Probate assets are defined as all of the real and personal property owned by the decedent that does not pass by operation of law or by contract upon the decedent’s death to the estate. These assets pass in accordance with the decedent’s will or the intestate statutes. Non-probate assets are generally the assets that do not pass by the terms of the decedent’s will or intestate statutes, but are governed by contract or operation of law (e.g., assets with beneficiary designations such as life insurance policies, accounts made payable on death, and qualified plans, or property that is owned as joint tenants with right of survivorship or as tenants by the entirety). In addition, assets that are titled in the name of a revocable trust are not considered part of the probate estate.

The personal representative will want to have documentation on every probate asset (and may also need information regarding the non-probate assets if an estate tax return is required). This includes deeds to all of the real properties owned by the decedent, copies of life insurance policies, titles to vehicles, and bank and brokerage account statements.

Many times, the personal representative will be unfamiliar with the decedent’s assets and liabilities. In those instances, the personal representative can obtain this information by reviewing the decedent’s past tax returns, bank and brokerage statements, credit report, and other personal information that can be found at the decedent’s residence and safe deposit box. The personal representative should also complete a change of address form with the U.S. Postal Service to redirect all of the decedent’s mail to the address of the personal representative.

F. Record Keeping. One of the most important aspects of the personal representative’s duties is accurate and thorough record keeping. The personal representative is required to account to the Commissioner, the estate’s creditors, and beneficiaries for the personal representative’s actions. The personal representative should develop a system where-by the personal representative keeps records of all estate transactions, including all funds collected, disbursed and distributed. The personal representative should also have supporting documentation for each transaction. The administration of the estate should be managed like a business, and the personal representative should never commingle the personal representative’s funds with that of the estate.

G. Valuation of Assets.

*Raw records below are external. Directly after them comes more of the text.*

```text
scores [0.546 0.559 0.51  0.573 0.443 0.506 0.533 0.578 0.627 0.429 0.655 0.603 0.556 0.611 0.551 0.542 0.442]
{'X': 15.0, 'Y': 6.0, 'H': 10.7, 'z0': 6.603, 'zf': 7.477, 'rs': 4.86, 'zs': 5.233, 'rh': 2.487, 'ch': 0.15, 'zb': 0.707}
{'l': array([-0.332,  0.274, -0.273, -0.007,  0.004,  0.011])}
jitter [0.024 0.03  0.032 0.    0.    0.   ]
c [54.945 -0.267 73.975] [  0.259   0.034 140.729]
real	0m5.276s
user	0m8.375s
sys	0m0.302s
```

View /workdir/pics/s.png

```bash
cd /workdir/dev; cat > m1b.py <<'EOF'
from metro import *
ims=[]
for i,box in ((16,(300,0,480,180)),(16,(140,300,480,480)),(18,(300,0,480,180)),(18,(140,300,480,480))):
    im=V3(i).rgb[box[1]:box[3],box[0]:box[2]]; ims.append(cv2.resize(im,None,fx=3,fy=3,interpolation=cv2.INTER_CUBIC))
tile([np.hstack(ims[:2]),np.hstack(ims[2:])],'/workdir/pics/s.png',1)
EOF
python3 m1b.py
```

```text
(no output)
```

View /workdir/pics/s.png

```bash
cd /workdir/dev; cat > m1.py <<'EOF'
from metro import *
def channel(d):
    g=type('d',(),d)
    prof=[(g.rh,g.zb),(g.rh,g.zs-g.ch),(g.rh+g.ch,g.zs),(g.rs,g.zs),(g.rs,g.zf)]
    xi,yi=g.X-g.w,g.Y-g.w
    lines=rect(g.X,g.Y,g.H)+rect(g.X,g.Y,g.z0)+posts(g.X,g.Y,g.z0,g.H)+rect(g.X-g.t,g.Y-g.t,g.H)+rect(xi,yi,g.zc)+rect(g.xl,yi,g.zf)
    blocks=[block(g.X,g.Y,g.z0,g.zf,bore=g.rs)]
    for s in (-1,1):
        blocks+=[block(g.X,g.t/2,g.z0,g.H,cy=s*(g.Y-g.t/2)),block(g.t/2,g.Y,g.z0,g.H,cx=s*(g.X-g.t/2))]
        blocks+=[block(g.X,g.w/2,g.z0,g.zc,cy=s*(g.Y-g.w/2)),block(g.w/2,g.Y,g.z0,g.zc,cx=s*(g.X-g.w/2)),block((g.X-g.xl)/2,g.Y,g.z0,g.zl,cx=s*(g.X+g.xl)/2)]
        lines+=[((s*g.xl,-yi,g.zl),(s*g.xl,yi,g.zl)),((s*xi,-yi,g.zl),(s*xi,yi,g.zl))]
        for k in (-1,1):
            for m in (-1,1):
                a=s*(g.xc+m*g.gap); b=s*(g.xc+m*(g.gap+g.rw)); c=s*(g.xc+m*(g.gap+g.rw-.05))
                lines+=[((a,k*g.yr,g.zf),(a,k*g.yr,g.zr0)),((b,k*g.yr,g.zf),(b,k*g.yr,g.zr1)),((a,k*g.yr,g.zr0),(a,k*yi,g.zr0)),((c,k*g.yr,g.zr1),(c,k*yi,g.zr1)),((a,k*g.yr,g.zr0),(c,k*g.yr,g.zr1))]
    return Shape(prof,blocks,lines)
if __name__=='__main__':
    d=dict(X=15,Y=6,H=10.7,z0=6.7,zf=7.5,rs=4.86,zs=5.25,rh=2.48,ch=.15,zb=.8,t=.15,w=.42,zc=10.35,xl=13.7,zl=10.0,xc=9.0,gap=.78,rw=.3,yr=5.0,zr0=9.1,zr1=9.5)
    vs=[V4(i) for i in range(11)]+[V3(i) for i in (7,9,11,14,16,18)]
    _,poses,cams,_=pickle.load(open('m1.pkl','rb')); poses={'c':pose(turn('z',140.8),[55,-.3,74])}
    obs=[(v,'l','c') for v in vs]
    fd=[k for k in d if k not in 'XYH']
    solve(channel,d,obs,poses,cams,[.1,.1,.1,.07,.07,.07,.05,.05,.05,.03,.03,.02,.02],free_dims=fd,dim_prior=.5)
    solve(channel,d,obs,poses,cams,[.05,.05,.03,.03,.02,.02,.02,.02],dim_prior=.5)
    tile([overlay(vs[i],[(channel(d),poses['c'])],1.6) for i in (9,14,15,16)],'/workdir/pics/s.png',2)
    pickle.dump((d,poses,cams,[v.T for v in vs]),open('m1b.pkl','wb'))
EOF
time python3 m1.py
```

The personal representative is required to determine the value of the estate’s assets as of the decedent’s date of death. Not only will this information need to be reported on the Inventory which is filed with the Commissioner, but it will establish the income tax basis of each asset and assist the personal representative with determining if an U.S. estate tax return should be filed.

H. Inventory. The personal representative is required to file the Inventory with the Commissioner within four (4) months after the personal representative’s date of qualification.34 The Commissioner ensures that the Inventories are in proper form and once approved, records them with the clerk of court.35

The Inventory lists all of the decedent’s assets under the personal representative’s control and supervision, the decedent’s interest in any multiple party account in banks or credit unions,36 all Virginia real property over which the personal representative has the power of sale, all Virginia real property where the personal representative does not have the power of sale, and real property located outside of Virginia.37 The personal representative will report all of the requested asset information, as well as each asset’s corresponding value. The value of each asset is its market value as of the decedent’s date of death.38

If the personal representative discovers additional assets after the personal representative has filed the Inventory, the after discovered assets must be reported to the Commissioner within four (4) months of discovery.39 The personal representative may file (i) an amended Inventory listing all of the estate assets; or(ii) an additional Inventory listing the after discovered assets.40 If the personal representative receives permission from the Commissioner, the personal representative may be able to report the after discovered assets on the estate’s Accounting as opposed to filing an amended or supplemental Inventory.41

Failure to file the Inventory will cause the Commissioner to issue a summons to show cause to the personal representative.42 If the personal representative does not respond to the summons by filing the Inventory within thirty (30) days of the date of the summons, the Commissioner is required to advise the court of the matter.43 Once the matter is referred to the court, the personal representative may be subject to fines, and if the personal representative still fails to file the Inventory, may be held in contempt ofcourt.44

I. Accountings. The personal representative must account to the Commissioner for the estate transactions from the date of qualification through the final distribution of the estate’s assets. The personal representative is responsible for reporting the estate transactions during each accounting period and providing supporting documentation for each such transaction.45 The first Accounting is filed with the Commissioner within sixteen (16) months of the personal representative’s date of qualification. The first Accounting period will cover the transactions for the first twelve (12) months from the personal representative’s date of qualification. Subsequent Accountings are filed every twelve (12) months thereafter.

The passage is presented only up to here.